If we had the chance to learn that the result of Eq. (30) was due to the asymmetric $\chi ^2$ fit of Fig. 2 plus two systematic corrections, each described by the triangular distribution of Fig. 1, then we could calculate expectation and variance exactly:

$$\mbox{E}(Y) = 4.2 + 2\times 0.17 = 4.54$$ (37)

$$\sigma^2(Y) = 1.5^2 + 2\times 0.42^2 = 1.61^2 ,$$ (38)

i.e. $Y=4.54\pm 1.61$, quite different from Eq. (30) and close to the result corrected by rule of thumb formulae. Indeed, knowing exactly the ingredients, we can evaluate $f(y)$ from Eq.(1) as

$$f(y) = \int \delta(y - x_1 - x_2 - x_3) f_1(x_1) f_2(x_2) f_3(x_3) \mbox{d}x_1 \mbox{d}x_2 \mbox{d}x_3 ,$$ (39)

although by Monte Carlo.

Figure: Monte Carlo estimate of the shape of the p.d.f. of the sum of three independent variables, one described by the p.d.f. of Fig. 2 and the other two by the triangular distribution of Fig. 1.

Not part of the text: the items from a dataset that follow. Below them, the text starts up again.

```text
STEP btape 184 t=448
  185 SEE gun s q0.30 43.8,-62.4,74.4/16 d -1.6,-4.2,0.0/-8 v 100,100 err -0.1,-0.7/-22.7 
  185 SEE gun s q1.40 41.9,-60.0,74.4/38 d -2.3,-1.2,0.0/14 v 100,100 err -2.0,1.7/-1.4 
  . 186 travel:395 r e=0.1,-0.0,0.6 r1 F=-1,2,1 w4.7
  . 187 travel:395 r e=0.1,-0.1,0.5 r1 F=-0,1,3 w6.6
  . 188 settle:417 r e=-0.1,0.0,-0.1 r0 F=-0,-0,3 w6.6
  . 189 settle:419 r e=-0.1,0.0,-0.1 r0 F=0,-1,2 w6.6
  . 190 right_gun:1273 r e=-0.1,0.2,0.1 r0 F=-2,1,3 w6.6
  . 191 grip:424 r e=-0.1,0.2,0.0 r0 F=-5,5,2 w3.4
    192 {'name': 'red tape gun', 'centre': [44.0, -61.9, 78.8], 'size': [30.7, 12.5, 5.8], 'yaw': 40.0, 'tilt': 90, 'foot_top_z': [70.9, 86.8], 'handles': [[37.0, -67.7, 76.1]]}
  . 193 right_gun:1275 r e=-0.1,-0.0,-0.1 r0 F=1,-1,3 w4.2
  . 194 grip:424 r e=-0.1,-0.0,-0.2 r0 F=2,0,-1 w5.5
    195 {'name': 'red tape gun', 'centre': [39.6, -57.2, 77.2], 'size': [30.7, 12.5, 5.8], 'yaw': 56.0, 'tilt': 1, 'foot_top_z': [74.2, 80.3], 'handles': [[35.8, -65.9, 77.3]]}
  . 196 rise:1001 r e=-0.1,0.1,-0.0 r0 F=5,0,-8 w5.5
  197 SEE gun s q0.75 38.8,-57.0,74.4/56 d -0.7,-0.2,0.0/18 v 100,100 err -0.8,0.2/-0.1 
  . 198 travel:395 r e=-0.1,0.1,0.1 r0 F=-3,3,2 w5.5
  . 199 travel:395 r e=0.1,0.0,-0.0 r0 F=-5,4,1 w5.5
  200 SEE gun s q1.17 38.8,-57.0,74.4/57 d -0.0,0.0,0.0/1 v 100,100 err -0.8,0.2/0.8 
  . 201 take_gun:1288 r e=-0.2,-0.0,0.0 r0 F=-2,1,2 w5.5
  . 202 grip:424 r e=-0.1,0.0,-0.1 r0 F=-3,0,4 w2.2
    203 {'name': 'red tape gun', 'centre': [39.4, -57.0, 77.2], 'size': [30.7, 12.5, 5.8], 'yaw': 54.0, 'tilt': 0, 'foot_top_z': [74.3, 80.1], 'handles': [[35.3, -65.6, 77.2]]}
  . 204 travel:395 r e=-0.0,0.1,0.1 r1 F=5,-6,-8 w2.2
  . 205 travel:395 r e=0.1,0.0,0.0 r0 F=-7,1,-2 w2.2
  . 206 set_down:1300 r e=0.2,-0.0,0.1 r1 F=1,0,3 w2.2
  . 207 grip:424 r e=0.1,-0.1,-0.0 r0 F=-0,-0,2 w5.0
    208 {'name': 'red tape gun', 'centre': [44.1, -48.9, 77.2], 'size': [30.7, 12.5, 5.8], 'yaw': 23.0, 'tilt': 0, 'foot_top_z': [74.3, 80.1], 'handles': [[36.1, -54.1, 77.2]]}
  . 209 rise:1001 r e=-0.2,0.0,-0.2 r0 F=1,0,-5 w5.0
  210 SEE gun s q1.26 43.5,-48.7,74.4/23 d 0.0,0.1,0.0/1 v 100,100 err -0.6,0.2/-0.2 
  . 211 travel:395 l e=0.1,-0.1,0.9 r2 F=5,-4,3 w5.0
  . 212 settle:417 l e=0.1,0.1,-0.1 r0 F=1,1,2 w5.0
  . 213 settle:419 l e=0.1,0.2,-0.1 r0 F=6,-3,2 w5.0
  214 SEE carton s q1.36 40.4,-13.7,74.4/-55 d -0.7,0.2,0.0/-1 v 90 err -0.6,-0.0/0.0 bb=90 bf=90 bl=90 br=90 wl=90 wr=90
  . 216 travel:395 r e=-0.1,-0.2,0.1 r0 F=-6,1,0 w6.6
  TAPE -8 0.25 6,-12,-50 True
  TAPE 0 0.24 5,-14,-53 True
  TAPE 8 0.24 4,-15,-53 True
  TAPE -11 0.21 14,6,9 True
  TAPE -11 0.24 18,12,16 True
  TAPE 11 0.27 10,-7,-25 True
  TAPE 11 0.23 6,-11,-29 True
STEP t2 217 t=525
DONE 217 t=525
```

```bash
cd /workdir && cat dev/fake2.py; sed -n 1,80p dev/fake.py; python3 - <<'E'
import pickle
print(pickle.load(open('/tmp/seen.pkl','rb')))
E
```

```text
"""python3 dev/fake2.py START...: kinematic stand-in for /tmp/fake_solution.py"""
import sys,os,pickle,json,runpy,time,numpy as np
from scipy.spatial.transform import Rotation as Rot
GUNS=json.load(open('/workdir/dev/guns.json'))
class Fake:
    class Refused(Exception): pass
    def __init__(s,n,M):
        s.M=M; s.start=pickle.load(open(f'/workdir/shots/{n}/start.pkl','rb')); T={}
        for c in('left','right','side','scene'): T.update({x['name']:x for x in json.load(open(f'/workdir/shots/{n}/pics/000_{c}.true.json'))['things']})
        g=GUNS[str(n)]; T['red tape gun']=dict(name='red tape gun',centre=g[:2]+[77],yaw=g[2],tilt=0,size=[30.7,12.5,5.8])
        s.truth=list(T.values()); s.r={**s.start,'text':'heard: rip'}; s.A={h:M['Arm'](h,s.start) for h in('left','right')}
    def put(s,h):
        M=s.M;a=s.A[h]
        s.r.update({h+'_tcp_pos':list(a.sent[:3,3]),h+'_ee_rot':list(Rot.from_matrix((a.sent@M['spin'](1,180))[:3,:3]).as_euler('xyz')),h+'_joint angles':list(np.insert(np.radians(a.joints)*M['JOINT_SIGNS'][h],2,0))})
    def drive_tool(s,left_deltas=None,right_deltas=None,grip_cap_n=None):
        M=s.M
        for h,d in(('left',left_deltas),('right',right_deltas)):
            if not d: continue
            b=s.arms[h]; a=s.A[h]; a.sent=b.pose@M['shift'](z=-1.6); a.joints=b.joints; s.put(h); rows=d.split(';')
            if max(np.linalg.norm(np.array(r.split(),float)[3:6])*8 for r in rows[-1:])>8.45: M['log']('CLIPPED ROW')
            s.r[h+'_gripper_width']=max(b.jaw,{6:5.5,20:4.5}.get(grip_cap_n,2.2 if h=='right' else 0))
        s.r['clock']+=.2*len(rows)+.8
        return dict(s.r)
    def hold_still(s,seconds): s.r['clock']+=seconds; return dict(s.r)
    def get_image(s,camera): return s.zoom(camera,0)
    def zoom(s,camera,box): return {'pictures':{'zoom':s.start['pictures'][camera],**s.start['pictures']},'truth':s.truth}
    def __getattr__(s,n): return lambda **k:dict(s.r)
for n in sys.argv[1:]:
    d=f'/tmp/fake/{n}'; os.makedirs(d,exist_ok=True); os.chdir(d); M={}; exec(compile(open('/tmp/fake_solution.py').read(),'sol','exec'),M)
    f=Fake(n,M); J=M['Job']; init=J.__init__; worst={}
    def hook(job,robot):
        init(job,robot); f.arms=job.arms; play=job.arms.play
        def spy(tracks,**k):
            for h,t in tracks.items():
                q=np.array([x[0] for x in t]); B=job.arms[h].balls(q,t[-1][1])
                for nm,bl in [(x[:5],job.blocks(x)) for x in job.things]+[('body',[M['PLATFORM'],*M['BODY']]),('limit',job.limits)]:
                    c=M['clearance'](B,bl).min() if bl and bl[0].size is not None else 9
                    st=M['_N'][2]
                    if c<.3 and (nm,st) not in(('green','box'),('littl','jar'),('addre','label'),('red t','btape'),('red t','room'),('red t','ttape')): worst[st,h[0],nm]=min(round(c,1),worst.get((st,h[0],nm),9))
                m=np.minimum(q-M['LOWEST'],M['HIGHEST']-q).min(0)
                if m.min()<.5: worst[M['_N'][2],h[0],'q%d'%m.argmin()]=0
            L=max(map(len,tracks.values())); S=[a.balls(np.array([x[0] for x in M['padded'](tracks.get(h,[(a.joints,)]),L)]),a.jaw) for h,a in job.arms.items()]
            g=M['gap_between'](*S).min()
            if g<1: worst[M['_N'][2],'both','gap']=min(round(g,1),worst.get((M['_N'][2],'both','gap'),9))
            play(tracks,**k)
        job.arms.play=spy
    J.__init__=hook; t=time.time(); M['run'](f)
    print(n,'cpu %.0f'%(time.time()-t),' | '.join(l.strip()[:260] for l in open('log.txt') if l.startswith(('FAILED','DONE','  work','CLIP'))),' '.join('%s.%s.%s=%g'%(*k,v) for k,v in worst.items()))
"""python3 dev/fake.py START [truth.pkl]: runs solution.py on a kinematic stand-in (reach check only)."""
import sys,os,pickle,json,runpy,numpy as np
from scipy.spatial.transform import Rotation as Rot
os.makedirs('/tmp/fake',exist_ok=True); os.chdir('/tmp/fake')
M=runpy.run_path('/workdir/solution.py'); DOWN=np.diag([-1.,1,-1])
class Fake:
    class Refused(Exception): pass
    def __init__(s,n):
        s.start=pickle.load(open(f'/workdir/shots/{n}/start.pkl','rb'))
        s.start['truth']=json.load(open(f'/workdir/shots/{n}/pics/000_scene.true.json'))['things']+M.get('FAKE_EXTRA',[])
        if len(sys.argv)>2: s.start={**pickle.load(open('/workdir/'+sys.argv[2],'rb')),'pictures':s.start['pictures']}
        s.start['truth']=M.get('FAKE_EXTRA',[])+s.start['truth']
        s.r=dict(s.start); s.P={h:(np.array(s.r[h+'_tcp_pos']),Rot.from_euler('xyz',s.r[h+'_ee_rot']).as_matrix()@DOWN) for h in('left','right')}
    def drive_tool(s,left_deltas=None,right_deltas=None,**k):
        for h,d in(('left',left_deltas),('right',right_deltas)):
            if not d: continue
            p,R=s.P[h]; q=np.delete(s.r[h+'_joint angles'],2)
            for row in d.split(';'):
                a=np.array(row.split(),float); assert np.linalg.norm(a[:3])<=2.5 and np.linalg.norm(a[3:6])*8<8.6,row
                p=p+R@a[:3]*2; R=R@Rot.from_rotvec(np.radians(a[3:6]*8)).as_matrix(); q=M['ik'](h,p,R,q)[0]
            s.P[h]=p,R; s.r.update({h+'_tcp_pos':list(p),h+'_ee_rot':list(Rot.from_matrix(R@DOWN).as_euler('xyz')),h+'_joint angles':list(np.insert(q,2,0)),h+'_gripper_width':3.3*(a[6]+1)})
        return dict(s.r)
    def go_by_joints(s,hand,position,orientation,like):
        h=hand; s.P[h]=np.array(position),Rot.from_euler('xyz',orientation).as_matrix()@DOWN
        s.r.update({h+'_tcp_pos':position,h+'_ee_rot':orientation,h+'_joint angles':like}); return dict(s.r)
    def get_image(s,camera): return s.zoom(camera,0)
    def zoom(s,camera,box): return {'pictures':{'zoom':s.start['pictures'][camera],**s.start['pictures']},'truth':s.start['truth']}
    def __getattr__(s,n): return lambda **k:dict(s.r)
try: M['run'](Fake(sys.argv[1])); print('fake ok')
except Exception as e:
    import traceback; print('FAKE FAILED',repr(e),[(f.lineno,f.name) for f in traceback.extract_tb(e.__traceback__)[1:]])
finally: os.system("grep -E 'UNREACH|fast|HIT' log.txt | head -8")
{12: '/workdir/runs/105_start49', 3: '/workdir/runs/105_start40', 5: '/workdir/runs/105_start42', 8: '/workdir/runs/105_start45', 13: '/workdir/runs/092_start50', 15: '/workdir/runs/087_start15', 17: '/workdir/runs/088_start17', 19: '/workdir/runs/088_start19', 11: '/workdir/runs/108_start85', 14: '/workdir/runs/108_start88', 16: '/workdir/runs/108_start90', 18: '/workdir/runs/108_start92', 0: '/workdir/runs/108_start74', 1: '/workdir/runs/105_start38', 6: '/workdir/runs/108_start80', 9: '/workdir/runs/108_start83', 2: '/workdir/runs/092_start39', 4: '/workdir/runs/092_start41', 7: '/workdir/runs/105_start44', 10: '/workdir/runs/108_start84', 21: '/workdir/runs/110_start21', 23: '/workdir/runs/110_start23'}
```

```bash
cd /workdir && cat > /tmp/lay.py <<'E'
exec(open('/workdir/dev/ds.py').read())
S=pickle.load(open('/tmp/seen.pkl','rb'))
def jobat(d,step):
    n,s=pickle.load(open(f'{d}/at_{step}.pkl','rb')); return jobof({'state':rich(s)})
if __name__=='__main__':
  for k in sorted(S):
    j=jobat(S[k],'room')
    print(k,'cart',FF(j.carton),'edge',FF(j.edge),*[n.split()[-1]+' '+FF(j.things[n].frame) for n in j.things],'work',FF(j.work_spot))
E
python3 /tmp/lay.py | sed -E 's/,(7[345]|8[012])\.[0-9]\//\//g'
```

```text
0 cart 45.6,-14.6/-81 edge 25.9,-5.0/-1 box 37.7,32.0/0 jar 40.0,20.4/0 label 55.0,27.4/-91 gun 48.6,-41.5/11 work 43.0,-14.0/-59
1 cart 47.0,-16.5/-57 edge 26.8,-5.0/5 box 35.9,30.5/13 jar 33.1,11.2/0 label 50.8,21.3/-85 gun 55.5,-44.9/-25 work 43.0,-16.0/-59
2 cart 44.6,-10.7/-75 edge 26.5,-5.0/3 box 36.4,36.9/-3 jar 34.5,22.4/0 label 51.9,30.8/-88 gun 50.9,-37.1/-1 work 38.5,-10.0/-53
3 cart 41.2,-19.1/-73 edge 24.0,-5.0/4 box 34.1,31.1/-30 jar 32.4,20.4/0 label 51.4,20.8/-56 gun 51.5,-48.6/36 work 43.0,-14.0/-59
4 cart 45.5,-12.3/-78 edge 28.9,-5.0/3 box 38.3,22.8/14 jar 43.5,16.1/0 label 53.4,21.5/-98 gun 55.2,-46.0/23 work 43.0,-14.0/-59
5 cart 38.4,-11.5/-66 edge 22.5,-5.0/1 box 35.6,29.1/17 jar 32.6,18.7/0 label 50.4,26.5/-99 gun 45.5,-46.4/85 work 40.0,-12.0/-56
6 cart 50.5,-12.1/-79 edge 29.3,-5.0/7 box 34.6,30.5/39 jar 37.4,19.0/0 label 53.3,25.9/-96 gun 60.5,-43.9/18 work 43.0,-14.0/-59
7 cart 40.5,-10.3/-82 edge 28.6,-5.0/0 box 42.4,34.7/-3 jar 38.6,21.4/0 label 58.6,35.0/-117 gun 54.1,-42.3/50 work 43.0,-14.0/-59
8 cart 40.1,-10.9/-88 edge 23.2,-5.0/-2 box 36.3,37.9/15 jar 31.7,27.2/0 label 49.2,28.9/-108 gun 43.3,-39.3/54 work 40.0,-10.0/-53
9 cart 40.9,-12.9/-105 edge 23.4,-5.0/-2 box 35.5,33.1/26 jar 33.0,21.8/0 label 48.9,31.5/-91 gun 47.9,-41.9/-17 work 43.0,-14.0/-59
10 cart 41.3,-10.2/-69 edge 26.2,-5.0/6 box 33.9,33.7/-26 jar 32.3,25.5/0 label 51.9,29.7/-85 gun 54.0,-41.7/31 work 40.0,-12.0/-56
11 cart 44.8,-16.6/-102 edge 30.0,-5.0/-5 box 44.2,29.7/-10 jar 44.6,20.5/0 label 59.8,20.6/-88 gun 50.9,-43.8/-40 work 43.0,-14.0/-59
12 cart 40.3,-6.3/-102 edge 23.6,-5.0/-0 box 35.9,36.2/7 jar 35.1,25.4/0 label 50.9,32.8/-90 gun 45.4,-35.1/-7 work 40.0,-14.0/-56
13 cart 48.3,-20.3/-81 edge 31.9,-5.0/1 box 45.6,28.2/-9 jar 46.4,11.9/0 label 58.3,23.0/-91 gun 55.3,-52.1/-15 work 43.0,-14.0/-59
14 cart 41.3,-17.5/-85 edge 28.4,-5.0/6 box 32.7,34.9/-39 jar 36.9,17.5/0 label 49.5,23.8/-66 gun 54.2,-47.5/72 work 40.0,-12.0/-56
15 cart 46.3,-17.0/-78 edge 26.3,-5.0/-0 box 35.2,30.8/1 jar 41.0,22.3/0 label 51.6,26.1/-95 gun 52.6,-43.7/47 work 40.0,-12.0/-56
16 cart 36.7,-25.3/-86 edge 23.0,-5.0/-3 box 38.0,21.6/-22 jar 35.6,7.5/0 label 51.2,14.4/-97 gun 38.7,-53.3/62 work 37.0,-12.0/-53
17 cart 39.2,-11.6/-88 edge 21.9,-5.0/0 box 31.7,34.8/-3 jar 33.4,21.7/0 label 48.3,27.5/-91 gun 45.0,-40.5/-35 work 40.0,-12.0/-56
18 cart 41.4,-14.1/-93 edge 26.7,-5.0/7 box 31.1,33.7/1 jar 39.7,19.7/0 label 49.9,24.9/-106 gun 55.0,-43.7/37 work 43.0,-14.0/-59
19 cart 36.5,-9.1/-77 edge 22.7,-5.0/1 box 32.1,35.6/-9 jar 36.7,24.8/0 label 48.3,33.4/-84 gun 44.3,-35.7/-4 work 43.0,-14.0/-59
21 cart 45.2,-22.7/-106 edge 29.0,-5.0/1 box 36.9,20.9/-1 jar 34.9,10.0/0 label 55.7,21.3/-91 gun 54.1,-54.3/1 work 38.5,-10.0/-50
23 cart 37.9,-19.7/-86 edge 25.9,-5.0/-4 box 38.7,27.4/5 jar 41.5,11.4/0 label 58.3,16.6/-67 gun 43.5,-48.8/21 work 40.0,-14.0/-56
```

The result is given in Fig. 5, from which we can evaluate a mean value of 4.54 and a standard deviation of 1.65 in perfect agreement with the figures given in Eqs. (37)-(38).¹⁵ As we can see from the figure, also those who like to think at 'best value' in term of most probable value have to realize once more that the most probable value of a sum is not necessarily equal to the sum of most probable values of the addends (and analogous statements for all combinations of uncertainties¹⁶). In the distribution of Fig. 5, the mode of the distribution is around 5. [Note that expected value and variance are equal to those given by Eqs. (37)-(38, since in the case of a linear combination they can be obtained exactly.] Other statistical quantities that can be extracted by the distribution are the median, equal to 4.67, and some 'quantiles' (values at which the cumulative distribution reaches a given percent of the maximum - the median being the 50% quantile). Interesting quantiles are the 15.85%, 25%, 75% and 84.15%, for which the Monte Carlo gives the following values of $Y$: 2.88, 3.49, 5.72 and 6.18. From these values we can calculate the central 50% and 68.3% intervals,¹⁷which are $[3.49, 5.72]$ and $[2.88, 6.18]$, respectively. Again, the information provided by Eq. (30) is far from any reasonable way to provide the uncertainty about $Y$, given the information on each component.

Besides the lucky case¹⁸of this numerical example (which was not constructed on purpose, but just recycling some material from Ref. [3]), it seems reasonable that even results roughly corrected by rule of thumb formulae are already better than those published directly with asymmetric result.¹⁹ But the accurate analysis can only be done by the authors who know the details of the individual contribution to the uncertainty.